Liderança
Ser uma liderança implica em assumir a dianteira tanto em relação ao manejo da organização interna do cotidiano da ocupação, quanto à coordenação dos processos de gestão e de tomada de decisão.
“PRA VOCÊ APRENDER O QUE EU APRENDI, NÃO É LIVRO QUE ENSINA, É A PRÁTICA”
Maria Clara
“É assim que a gente vai criando força pro fazer as coisas pro povo.”
Dona Maria Clara afirma que é preciso juntar as pessoas. Para ela, construir liderança é um passo importante na luta por acesso à direitos e isso se faz no cotidiano, no processo de estar junto, na presença ativa diante dos contextos de disputa por direitos. Maria Clara remete a formação de lideranças à uma força, “um espírito de fazer algo pra trazer pra este grupo”. “Aí assim a gente vai juntando as pessoas. Vai juntando as pessoas e dentro desse grupo vai aparecendo pessoas que tem esse espírito de dizer ‘assim não’!”. Os espaços de discussão, as reuniões, a participação de diferentes setores da sociedade, são elementos importantes na perspectiva de Dona Maria, para a construção de uma base fortalecida de luta pela moradia. Em sua trajetória, atuou (e atua) como liderança fundamental no Espírito Santo, reunindo famílias, atentando-se às demandas das mulheres, fomentando os trabalhos de base da Igreja Católica, juntando-se à parcerias dispostas a transformação das desigualdades impostas e formando o Movimento Nacional de Luta pela Moradia no estado.
Rafaela
“Pra você aprender o que eu aprendi, não é o livro que ensina, é a prática. E os instrumentos que eu fui aprendendo a usar, não foi feito por máquina, foi construído a mão, foi eu própria que construí.”

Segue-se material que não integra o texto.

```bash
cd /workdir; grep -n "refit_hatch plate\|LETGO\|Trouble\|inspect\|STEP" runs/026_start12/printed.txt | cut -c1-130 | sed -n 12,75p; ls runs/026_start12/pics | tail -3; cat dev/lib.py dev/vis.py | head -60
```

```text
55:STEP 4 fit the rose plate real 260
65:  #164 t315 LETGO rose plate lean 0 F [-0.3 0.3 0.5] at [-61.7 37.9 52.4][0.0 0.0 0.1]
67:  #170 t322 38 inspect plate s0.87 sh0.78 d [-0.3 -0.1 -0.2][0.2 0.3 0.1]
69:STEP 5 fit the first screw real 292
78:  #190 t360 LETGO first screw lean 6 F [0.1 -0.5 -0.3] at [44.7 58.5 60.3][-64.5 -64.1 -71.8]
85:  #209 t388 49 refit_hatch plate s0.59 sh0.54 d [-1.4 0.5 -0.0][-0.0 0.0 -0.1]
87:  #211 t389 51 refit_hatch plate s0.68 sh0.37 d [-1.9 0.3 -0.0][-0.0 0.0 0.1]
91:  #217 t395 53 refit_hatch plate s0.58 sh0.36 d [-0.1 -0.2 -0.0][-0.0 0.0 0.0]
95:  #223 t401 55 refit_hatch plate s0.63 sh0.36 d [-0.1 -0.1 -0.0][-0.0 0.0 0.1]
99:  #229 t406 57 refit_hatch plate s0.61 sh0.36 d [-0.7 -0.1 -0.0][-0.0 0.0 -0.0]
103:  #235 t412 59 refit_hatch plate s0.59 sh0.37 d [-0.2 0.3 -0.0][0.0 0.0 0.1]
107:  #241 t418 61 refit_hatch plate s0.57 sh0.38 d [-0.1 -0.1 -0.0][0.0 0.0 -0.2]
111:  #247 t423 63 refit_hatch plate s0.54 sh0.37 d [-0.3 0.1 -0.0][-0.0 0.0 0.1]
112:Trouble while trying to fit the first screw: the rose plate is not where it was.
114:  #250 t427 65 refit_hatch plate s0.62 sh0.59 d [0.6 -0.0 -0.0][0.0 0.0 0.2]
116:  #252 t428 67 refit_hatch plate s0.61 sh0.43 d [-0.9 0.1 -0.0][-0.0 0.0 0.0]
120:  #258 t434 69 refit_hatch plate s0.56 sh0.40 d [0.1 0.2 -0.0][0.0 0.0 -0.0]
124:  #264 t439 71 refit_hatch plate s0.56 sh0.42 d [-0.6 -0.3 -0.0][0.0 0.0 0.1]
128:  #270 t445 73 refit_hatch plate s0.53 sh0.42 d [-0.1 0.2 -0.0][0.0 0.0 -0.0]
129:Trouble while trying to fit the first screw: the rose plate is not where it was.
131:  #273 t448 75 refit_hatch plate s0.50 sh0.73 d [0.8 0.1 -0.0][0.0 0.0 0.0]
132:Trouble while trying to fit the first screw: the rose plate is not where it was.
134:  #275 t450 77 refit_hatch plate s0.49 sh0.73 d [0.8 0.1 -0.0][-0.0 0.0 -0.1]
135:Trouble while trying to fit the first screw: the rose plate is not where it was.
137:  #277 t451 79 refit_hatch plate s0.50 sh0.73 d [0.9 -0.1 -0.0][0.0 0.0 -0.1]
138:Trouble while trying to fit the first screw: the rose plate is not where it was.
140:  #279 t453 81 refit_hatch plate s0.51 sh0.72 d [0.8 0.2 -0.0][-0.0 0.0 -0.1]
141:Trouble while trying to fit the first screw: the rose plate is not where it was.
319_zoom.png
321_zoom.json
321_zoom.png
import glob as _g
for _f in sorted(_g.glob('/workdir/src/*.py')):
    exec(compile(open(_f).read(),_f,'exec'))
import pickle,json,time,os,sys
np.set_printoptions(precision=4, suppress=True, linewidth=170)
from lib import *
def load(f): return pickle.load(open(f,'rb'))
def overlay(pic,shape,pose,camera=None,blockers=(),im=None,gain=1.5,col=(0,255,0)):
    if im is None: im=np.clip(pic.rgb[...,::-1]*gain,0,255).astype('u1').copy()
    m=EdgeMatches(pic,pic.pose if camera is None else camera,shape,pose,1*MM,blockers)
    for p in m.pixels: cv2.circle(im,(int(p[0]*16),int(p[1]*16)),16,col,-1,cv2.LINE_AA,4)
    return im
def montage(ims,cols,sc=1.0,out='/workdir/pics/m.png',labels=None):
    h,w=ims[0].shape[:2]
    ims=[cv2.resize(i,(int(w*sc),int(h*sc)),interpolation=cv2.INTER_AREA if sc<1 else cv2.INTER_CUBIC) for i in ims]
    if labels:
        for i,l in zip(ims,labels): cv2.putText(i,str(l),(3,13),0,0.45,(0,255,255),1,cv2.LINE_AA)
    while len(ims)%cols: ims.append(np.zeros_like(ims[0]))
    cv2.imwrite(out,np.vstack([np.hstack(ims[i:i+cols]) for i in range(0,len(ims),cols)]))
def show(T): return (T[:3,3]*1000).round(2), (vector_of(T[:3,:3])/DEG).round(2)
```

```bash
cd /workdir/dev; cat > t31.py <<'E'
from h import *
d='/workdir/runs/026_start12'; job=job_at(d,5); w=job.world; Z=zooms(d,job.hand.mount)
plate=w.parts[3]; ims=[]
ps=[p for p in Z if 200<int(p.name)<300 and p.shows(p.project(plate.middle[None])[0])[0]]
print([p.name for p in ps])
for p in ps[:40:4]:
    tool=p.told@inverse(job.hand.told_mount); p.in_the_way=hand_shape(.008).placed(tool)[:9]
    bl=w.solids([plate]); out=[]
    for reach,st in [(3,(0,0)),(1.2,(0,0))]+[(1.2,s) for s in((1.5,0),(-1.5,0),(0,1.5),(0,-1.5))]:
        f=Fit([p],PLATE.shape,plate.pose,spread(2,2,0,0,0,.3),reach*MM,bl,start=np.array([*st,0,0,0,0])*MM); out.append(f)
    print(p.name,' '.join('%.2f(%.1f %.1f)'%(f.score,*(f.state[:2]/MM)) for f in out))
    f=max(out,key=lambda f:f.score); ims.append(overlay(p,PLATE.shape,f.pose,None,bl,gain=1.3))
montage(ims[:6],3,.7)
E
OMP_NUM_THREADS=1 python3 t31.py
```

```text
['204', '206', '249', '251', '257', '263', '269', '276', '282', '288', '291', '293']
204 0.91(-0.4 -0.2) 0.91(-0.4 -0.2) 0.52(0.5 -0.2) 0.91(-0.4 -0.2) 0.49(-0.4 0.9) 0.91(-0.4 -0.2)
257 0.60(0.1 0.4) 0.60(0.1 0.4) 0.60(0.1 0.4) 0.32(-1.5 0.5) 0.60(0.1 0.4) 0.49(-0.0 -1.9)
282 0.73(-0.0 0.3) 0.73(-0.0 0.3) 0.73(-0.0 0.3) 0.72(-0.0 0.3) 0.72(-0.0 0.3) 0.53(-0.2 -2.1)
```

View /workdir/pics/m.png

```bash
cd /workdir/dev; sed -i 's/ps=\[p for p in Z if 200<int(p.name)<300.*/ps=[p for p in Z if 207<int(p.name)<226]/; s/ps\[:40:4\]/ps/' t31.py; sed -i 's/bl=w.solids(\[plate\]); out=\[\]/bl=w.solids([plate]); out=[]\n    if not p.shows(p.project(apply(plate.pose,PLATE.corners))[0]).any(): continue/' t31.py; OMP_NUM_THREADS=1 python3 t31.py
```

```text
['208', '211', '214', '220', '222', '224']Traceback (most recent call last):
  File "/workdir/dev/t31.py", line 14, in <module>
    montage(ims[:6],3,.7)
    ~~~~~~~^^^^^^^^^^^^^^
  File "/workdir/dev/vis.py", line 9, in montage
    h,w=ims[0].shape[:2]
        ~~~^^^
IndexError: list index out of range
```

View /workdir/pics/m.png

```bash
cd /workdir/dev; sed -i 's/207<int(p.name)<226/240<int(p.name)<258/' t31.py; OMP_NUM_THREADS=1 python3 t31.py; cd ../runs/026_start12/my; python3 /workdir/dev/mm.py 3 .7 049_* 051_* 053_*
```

Rafaela nos conta que, ao organizar-se como ocupante, não tinha o desejo de assumir qualquer posição de liderança. Porém, ela nos diz que sempre foi curiosa e questionadora, vendo-se, por diversas vezes, tomando a frente nos processos decisórios e de gestão da ocupação. O seu despertar também foi percebido por outras figuras de referência, como Maria Clara, que a orientou no processo formativo de tornar-se liderança. Com base em sua experiência, Rafaela percebe que questões de gênero marcam a construção dessa posição. Ela afirma que “às vezes a mulher vai parar numa liderança não é porque ela quer. Ela vai às vezes por falta de opção. Ela vai vê a situação errada, ela quer se impor naquela situação”. Atrelado a isso, ela nos relata sobre os desafios impostos pelo machismo nas disputas de poder a partir de experiências em que sua posição foi questionada. “O homem, ele odeia receber regras de mulheres”, diz Rafaela. Apesar de em alguns momentos indagar-se sobre a continuidade do seu trabalho à frente da ocupação, Rafaela narra que uma das coisas que a mantém fortalecida é a trajetória construída ao longo de todos esses anos, “porque pra você aprender o que eu aprendi, não é o livro que ensina, é a prática”.
Baiana
“Aí eu dei coragem para que o povo fosse pra cima”
O processo de tornar-se liderança, na trajetória de Baiana, acontece de forma espontânea a partir da construção e fortalecimento de vínculos de confiança com a comunidade. “Eu acho que o povo me convida, me chama e eu vou resolver”. Ela nos conta que o exercício dessa função envolve a força e a coragem necessárias para a afirmação da luta e a disponibilidade e prontidão para resolução dos desafios que movimentam a vida nos contextos de ocupação. Seja no processo de organização da ocupação, na construção de estratégias de acesso a direitos, na promoção de atividades para a comunidade, nas articulações políticas ou enfrentamentos judiciais, Baiana afirma-se enquanto uma líder engajada e comprometida com a disputa pela terra e a afirmação das vidas dos ocupantes. “Com o facão na mão” para abrir ruas e demarcar lotes, Baiana aposta numa liderança que põe a mão na massa e convoca todos para a luta: “Gente, corre, a hora é essa”. “Corre todo mundo, vamos pra cima, vamos pra cima”.